По завершении гражданской войны был проведен ряд конкурсов на проект коммунального жилища. Их участники уже стремились осмыслить функциональную структуру нового типа. Как правило, они были более осторожны, чем социологи, не покушаясь на существование семьи и отлучение детей от родителей. Предлагались уже не всплески неопределенных эмоций, но конкретные схемы, среди которых поначалу преобладали созданные средствами традиционной организации формы. Таково представленное на конкурс проектов коллективного жилища для пригородов Петрограда предложение архитекторов Д.П. Бурышкина (1890—1959) и Л.М. Тверского (1889—1967), учеников И.А. Фомина, представленное под девизом «Фаланстер» (1921). Здесь полукруглые крылья с жилищами с двух сторон примыкают к общественному блоку с внутренним двориком. Прием откровенно классичен.
На тот же конкурс С.С. Серафимов (1878—1939) представил вариант с асимметричным сочетанием трех жилых корпусов с односторонне застроенным коридором, расходящихся от объема с общественными помещениями; форма его исходит от прообразов «неорусского стиля». Но уже на этом этапе появились работы, основанные на формальных концепциях художественного авангарда, предваряющие тему «дома-коммуны» как одного из эпицентров прогрессистской утопии второй половины двадцатых.
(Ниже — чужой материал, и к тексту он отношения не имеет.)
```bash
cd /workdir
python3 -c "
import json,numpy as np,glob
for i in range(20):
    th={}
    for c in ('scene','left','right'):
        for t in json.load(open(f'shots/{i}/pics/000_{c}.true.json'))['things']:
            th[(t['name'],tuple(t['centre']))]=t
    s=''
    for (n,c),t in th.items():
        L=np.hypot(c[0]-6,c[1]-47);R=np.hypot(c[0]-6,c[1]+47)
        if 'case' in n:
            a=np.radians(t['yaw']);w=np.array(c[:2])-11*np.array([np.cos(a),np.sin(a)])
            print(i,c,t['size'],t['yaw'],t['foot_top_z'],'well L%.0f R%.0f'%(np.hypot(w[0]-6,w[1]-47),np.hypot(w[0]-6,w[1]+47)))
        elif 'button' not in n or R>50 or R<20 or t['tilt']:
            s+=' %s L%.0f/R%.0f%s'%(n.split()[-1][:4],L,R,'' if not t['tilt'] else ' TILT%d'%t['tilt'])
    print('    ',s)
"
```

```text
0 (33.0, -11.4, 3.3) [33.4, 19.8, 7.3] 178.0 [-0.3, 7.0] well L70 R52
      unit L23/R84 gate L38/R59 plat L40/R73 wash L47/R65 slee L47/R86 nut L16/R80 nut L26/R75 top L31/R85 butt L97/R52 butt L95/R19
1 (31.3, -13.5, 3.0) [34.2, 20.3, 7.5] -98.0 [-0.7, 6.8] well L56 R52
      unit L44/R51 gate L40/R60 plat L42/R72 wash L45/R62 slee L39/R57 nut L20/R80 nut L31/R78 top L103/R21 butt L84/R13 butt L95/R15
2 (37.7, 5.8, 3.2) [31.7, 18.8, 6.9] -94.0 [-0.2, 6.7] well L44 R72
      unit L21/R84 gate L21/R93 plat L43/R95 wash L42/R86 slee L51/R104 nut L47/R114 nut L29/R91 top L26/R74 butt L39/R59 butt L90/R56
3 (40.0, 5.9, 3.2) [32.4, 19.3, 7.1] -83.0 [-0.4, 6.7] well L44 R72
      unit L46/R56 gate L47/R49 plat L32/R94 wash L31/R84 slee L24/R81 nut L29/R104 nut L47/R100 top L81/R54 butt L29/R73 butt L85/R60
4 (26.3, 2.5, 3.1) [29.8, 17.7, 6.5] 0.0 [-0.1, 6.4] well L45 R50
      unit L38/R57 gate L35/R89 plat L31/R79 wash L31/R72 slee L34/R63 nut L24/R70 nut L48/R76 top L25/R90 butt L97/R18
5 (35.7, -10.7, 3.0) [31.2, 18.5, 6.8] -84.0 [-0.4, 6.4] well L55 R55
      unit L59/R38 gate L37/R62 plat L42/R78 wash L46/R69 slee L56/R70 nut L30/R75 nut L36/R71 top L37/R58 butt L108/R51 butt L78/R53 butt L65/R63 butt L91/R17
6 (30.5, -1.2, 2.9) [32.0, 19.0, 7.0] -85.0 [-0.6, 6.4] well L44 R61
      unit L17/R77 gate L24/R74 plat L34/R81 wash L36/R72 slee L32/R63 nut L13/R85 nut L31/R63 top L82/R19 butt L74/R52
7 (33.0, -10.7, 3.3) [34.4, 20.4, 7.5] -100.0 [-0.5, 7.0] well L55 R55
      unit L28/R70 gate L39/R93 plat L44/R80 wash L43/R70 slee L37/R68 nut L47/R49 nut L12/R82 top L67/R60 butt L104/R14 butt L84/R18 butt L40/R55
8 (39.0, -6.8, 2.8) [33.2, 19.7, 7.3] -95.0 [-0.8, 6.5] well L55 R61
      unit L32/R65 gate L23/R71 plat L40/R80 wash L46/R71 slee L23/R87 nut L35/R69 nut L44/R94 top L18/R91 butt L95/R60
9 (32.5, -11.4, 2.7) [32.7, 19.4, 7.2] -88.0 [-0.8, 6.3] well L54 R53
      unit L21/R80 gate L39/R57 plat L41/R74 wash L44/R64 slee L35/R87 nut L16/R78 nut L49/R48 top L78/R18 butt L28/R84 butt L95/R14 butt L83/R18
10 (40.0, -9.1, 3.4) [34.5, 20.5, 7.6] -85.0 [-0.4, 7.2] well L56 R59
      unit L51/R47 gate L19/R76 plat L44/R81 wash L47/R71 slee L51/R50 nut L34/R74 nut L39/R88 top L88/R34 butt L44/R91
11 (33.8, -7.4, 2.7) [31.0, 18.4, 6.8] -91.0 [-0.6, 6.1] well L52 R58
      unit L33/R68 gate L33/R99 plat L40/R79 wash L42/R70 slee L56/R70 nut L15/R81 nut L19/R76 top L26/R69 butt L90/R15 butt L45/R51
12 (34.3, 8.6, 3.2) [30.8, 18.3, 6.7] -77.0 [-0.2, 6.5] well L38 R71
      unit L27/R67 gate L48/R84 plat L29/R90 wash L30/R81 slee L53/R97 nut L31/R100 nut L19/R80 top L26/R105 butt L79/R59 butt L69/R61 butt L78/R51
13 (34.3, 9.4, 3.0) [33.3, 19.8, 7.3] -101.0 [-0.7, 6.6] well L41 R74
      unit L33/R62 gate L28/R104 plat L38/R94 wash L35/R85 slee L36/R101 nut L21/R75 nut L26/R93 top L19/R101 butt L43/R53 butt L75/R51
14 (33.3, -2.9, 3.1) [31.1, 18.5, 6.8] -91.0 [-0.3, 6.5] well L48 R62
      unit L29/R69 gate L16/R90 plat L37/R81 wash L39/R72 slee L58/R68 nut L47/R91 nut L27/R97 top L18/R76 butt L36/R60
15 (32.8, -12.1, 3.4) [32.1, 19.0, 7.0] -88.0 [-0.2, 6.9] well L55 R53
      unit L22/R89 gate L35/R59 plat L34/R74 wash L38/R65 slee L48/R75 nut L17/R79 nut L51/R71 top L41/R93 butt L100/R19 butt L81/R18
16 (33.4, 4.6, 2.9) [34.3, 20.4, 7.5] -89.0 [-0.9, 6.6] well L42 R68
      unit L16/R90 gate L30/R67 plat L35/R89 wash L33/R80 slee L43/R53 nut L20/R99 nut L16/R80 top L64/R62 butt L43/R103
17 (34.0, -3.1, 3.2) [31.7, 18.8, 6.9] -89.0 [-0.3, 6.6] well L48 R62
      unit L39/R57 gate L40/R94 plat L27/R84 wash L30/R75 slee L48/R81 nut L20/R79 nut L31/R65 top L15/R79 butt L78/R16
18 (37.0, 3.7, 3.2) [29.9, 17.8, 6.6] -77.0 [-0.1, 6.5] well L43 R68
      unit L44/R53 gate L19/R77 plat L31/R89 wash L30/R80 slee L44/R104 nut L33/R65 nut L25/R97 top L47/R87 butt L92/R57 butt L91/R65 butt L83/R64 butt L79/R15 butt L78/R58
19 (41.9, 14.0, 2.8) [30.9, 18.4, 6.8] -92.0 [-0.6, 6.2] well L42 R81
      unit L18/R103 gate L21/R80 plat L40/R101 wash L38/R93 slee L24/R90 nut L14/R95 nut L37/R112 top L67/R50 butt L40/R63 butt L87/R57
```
Таково предложение К.С. Мельникова (1890—1974), выполненное для конкурса на проект показательных домов для рабочих в Москве (1922). На компактном участке соединена группа протяженных корпусов с семейными жилищами, радиально расходящихся от группы жилищ для малосемейных, связанных изогнутой в плане галереей на уровне второго этажа с блоком общественного обслуживания. Пилообразная блокировка ячеек обеспечивала не только обособленные входы в них, но и сильную пластику, ритмически организующую объем. Квартал организован по принципу свободного плана, разрабатывавшегося голландскими неопластицистами. В его системе предвосхищен принцип «строчной» застройки, свободный от механистичности его более поздних германских вариаций. Лаконичные формы построек близки к духу «новой вещественности», к работам Э. Мая, несколько опережая их хронологически (это, кстати, первый самостоятельный проект гениального русского архитектора). Прогрессистская утопия «машинного века», варианты которой независимо друг от друга складывались и в России и в Германии, оказались отмечены неким генетическим родством формального языка (как, впрочем, и проявления экспрессионистской романтики).